Los cables submarinos son cruciales para las telecomunicaciones y la transmisión de datos, y se inscriben en un debate más amplio sobre la inteligencia artificial que une cada vez más a China y Brasil, como declaró el propio Lula durante su visita a Pekín el pasado mes de mayo. “Nuestra relación con China es estratégica.Queremos la inteligencia artificial. Queremos todo lo que puedan compartir con nosotros”, afirmó. Según el diario brasileño Folha de São Paulo, precisamente durante esta visita, los dos presidentes anunciaron un acuerdo entre Dataprev, una empresa tecnológica del Gobierno brasileño, y Sparkoo, la plataforma de servicios en la nube de Huawei, con el objetivo de “construir infraestructuras y servicios” que contribuyan a crear la infraestructura brasileña de datos de inteligencia artificial. Huawei lleva tiempo en el punto de mira de varios países. Según la cadena de televisión europea Euronews, “once países europeos han recurrido a sus poderes legales para imponer restricciones a los proveedores de telecomunicaciones considerados de alto riesgo, como Huawei, para la infraestructura de la red 5G”. Además, el pasado mes de mayo, la Oficina de Industria y Seguridad del Departamento de Comercio de los Estados Unidos emitió nuevas normas que prohíben el uso de los chips de inteligencia artificial Huawei Ascend a nivel mundial. Las nuevas normas aclaran que el uso de los chips de IA Ascend sin autorización oficial se considera una violación de los controles de exportación de los Estados Unidos.
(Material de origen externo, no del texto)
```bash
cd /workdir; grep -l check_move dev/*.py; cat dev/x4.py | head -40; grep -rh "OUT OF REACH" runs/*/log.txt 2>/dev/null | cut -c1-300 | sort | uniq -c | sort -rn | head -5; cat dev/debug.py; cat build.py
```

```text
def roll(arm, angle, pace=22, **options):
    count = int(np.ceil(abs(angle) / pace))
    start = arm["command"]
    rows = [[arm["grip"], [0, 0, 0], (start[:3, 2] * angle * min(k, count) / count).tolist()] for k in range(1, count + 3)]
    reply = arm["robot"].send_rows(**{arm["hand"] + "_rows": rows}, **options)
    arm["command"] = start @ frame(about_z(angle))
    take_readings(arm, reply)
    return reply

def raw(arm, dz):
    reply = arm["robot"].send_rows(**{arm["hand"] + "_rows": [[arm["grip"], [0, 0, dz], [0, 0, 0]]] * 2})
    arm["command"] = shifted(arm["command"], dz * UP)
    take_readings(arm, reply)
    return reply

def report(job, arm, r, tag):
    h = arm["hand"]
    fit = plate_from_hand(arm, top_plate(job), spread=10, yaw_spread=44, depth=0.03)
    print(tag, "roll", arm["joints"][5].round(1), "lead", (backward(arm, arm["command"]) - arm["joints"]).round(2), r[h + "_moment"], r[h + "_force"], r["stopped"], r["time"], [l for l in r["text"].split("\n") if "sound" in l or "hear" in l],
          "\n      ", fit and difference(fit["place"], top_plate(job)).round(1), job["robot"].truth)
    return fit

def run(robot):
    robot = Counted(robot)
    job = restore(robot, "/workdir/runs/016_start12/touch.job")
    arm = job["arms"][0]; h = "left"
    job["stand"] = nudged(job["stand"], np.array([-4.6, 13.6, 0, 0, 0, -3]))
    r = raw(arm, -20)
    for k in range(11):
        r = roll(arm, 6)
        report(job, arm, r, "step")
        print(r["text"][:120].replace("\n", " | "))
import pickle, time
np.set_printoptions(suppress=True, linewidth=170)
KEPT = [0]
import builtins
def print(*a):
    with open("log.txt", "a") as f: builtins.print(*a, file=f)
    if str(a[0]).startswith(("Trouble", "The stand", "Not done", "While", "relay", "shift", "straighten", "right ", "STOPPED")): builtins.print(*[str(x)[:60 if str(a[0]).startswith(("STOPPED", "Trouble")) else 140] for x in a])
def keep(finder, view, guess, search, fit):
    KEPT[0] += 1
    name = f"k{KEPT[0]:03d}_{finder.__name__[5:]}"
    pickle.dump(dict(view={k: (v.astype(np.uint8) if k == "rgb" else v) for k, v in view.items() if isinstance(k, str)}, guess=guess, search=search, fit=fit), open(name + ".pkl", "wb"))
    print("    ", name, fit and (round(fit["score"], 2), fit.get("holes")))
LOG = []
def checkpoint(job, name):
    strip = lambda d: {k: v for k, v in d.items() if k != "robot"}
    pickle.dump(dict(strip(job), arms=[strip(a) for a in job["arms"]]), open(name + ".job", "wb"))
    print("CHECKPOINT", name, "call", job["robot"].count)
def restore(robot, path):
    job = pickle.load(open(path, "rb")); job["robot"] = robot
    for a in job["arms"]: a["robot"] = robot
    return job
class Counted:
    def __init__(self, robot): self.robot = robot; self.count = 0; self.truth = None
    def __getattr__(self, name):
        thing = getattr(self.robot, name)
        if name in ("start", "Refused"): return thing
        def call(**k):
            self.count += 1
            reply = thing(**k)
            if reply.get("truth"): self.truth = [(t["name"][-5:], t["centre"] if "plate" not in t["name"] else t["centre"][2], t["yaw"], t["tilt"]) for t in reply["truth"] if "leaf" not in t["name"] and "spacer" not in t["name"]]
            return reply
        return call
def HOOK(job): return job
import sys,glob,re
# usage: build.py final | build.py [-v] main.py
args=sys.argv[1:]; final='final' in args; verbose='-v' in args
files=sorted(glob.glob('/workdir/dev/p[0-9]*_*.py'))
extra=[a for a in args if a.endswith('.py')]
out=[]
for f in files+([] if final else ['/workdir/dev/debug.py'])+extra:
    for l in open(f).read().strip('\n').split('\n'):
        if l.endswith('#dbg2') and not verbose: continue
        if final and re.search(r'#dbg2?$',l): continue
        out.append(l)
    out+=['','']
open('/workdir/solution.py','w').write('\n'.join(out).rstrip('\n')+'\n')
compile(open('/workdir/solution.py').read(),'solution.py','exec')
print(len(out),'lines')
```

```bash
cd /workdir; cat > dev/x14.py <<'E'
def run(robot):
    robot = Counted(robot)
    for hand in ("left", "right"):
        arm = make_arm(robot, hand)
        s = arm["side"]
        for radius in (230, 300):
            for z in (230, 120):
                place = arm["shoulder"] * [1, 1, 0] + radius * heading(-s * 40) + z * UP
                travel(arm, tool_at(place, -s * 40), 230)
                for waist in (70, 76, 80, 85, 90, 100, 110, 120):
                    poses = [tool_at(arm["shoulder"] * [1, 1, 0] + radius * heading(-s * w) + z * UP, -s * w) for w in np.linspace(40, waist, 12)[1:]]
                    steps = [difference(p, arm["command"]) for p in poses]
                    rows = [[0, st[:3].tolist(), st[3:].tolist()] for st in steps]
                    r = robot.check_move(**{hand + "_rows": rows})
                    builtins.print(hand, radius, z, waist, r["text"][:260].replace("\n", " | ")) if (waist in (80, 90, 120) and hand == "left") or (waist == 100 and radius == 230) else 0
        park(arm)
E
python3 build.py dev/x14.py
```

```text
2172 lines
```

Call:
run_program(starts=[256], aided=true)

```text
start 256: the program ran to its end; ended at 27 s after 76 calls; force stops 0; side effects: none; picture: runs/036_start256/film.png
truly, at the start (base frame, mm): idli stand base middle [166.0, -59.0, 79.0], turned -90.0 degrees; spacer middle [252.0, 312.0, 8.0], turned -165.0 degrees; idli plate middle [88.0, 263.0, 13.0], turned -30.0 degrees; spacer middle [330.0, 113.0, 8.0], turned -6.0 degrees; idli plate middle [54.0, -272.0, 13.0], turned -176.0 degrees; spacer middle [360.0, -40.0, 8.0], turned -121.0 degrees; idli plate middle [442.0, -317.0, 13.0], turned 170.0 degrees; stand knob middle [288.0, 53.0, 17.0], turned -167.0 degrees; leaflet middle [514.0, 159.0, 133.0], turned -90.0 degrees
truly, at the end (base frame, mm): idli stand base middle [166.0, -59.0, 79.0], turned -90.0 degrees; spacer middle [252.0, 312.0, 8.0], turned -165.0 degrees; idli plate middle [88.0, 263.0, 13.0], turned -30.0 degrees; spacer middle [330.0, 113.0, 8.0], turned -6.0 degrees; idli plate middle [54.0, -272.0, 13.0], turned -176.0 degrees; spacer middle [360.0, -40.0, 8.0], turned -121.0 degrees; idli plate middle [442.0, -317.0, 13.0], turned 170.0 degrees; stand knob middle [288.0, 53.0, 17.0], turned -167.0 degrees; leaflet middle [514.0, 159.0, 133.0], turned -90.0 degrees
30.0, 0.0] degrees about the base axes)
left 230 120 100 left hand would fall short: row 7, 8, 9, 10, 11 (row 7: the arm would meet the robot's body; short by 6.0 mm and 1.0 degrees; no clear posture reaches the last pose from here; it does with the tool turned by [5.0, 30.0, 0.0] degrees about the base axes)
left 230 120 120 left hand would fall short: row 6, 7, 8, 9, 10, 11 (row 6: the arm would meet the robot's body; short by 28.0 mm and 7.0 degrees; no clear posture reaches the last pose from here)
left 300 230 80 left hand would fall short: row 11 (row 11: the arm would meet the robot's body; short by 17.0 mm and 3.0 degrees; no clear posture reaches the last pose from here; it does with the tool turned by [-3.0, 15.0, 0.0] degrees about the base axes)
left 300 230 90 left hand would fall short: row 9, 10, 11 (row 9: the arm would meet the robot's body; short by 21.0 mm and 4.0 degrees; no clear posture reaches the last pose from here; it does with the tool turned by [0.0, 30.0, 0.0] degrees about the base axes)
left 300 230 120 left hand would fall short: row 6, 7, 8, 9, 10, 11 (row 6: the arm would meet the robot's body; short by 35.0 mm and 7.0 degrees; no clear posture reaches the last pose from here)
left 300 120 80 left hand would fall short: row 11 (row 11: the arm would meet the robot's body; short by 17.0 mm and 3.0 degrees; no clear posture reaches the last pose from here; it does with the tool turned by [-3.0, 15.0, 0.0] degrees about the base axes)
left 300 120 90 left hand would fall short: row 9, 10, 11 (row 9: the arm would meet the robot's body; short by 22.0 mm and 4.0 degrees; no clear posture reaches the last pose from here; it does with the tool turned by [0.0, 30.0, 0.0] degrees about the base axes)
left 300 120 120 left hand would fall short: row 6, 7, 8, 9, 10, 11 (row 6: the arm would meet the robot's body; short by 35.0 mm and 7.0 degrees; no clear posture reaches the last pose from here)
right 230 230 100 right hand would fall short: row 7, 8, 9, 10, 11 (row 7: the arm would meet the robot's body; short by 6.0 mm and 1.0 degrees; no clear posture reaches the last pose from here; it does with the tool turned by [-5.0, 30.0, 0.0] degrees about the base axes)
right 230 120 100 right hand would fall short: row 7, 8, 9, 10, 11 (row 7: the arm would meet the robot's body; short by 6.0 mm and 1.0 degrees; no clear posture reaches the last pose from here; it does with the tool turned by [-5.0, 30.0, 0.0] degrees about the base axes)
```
En el proyecto de cooperación digital de Brasil con China también se incluyen los centros de datos. A unos cincuenta kilómetros de Fortaleza, en el puerto de Pecém, la empresa china ByteDance, propietaria de TikTok, tiene la intención de invertir 50.000 millones de reales (8.960 millones de dólares) para construir un centro de datos. Además de absorber enormes cantidades de agua para refrigerar los servidores, los grandes centros de datos pueden consumir tanta electricidad como la que necesita una ciudad de 100.000 habitantes. Por esto, el pasado abril, la Agencia Nacional de Energía Eléctrica (Aneel) rechazó la solicitud de conexión a la red de varios proyectos, entre ellos el del centro de datos chino. Sin embargo, el viernes pasado, Lula firmó una medida provisional que impone el uso exclusivo de energía renovable en las Zonas de Transformación para la Exportación (ZPE). Durante una visita a las obras del puerto de Pecém, el presidente brasileño afirmó que la medida provisional permitirá la instalación del primer centro de datos a macro escala, el chino. “Hoy autorizamos esta iniciativa para que Ceará se convierta en el primer estado de Brasil en tener un centro de datos a gran escala y sirva de incentivo para que otros estados hagan lo mismo”, declaró el presidente brasileño.